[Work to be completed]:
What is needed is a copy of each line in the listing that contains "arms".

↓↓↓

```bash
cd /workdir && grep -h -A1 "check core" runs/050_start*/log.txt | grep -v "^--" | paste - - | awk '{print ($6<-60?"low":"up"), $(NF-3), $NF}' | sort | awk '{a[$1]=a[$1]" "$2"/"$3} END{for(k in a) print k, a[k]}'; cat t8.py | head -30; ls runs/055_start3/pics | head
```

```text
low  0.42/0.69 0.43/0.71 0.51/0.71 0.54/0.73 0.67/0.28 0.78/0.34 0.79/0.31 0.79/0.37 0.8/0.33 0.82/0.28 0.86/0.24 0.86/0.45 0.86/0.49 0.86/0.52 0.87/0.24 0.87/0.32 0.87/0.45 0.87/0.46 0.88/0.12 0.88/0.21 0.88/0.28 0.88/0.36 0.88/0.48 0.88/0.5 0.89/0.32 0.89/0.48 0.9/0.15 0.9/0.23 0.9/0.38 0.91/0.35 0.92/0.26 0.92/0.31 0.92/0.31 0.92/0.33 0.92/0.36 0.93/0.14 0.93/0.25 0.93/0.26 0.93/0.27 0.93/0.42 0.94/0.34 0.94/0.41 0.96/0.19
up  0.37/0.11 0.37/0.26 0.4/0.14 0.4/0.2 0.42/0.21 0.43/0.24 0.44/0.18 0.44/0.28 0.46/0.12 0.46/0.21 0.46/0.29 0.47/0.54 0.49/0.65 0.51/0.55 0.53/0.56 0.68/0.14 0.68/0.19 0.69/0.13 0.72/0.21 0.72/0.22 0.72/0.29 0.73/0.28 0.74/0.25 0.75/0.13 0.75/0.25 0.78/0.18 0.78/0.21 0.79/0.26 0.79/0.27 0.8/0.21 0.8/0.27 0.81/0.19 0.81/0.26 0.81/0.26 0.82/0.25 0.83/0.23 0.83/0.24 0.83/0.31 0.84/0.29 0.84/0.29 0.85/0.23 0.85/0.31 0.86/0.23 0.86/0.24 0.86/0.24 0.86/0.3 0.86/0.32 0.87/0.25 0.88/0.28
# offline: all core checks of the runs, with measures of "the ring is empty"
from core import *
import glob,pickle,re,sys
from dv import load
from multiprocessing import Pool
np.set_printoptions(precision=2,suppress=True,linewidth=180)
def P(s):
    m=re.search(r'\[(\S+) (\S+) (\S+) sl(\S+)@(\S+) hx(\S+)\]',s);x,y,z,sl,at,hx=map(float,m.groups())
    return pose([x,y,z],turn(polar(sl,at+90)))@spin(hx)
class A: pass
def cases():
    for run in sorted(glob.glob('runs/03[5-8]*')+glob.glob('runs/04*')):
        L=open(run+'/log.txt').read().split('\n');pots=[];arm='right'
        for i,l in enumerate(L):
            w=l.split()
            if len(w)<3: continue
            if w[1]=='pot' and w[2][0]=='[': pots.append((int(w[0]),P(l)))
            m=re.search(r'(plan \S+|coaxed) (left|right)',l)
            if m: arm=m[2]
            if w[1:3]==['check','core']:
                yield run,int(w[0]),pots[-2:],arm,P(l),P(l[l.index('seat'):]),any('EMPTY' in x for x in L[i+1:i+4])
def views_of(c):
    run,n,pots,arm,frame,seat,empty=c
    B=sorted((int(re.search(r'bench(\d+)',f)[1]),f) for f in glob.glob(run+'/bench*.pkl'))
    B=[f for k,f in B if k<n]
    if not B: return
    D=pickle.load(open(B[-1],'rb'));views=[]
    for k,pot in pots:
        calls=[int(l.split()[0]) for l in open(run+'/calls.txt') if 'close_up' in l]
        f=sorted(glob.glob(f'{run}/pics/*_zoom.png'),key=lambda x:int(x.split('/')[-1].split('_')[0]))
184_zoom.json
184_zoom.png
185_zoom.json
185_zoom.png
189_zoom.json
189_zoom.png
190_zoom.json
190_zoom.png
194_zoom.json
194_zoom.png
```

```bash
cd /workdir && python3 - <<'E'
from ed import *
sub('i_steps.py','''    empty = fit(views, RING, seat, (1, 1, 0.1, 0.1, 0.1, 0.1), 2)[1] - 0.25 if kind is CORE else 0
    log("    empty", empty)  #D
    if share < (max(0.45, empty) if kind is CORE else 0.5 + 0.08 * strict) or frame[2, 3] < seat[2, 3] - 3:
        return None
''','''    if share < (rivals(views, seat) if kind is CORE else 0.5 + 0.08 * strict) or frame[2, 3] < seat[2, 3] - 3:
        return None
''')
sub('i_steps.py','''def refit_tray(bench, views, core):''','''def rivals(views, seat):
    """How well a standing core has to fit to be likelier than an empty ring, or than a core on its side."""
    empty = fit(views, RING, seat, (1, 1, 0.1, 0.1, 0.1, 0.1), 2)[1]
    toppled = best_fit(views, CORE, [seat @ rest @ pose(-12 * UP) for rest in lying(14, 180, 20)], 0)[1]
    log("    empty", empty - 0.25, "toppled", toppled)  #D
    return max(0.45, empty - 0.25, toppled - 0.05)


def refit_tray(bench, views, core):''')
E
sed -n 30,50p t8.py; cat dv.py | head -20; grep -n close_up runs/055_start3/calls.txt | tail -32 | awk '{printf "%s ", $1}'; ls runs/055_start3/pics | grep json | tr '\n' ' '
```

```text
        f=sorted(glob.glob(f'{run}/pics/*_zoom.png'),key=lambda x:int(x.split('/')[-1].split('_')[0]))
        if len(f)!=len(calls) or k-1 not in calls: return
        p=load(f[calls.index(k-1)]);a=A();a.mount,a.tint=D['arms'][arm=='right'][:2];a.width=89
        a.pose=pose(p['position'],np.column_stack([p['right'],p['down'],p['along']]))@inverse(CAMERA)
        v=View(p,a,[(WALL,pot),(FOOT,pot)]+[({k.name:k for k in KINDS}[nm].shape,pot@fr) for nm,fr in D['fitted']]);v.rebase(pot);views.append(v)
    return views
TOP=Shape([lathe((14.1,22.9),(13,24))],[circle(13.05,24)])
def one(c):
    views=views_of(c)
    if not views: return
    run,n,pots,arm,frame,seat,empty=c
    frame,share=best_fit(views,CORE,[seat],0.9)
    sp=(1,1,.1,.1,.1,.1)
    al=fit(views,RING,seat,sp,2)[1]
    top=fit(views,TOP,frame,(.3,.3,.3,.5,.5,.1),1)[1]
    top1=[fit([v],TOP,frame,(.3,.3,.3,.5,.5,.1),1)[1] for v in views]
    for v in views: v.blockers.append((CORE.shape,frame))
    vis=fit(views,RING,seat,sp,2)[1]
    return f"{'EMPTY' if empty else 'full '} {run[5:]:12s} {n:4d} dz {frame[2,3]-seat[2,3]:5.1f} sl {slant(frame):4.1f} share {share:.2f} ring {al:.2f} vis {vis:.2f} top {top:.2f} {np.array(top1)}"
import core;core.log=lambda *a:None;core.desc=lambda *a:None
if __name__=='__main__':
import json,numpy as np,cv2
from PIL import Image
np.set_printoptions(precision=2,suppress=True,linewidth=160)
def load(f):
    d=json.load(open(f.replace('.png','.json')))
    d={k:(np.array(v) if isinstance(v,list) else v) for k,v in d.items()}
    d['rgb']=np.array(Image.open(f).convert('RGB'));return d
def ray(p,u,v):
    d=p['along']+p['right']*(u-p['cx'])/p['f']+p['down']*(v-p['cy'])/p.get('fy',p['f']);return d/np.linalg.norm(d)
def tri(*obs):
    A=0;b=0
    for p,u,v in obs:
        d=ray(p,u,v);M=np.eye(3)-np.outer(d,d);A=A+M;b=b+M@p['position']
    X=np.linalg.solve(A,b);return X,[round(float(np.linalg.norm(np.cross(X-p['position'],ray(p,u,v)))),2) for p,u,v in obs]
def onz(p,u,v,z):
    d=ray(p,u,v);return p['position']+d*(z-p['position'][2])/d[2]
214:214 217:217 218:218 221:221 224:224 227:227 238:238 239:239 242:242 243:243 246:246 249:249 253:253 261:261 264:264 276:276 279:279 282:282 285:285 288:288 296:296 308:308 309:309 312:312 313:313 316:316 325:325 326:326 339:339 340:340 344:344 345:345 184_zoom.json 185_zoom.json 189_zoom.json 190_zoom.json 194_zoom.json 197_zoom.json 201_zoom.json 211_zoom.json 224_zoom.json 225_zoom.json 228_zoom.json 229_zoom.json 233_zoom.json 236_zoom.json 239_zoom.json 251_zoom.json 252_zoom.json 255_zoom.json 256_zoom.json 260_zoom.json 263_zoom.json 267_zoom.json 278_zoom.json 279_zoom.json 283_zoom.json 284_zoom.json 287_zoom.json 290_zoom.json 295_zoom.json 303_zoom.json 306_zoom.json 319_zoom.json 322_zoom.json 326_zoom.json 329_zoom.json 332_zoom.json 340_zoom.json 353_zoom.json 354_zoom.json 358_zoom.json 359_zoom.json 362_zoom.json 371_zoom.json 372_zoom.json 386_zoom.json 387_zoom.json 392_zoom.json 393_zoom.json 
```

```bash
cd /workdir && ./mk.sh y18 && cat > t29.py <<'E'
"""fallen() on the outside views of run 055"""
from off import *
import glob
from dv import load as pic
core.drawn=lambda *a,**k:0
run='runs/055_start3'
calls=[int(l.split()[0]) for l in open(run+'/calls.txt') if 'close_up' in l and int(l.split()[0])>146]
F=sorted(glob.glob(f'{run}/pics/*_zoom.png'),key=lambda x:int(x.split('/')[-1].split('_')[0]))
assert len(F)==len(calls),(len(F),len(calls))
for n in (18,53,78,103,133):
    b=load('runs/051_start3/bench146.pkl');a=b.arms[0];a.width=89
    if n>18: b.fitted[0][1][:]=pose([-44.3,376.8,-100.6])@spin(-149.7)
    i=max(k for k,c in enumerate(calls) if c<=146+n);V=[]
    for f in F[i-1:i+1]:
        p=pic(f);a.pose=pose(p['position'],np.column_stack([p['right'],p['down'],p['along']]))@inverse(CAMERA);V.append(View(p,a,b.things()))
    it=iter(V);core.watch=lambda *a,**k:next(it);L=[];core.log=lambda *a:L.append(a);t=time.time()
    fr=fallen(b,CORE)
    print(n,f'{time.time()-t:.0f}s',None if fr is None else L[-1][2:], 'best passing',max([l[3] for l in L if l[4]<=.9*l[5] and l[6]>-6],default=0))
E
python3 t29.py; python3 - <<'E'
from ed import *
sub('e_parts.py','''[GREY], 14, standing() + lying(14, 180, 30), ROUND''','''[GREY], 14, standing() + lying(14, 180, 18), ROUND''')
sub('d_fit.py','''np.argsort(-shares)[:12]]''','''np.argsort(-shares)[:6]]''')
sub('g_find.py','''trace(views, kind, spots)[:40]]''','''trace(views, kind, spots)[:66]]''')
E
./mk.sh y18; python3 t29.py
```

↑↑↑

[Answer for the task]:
        p=load(f[calls.index(k-1)]);a=A();a.mount,a.tint=D['arms'][arm=='right'][:2];a.width=89
    b=load('runs/051_start3/bench146.pkl');a=b.arms[0];a.width=89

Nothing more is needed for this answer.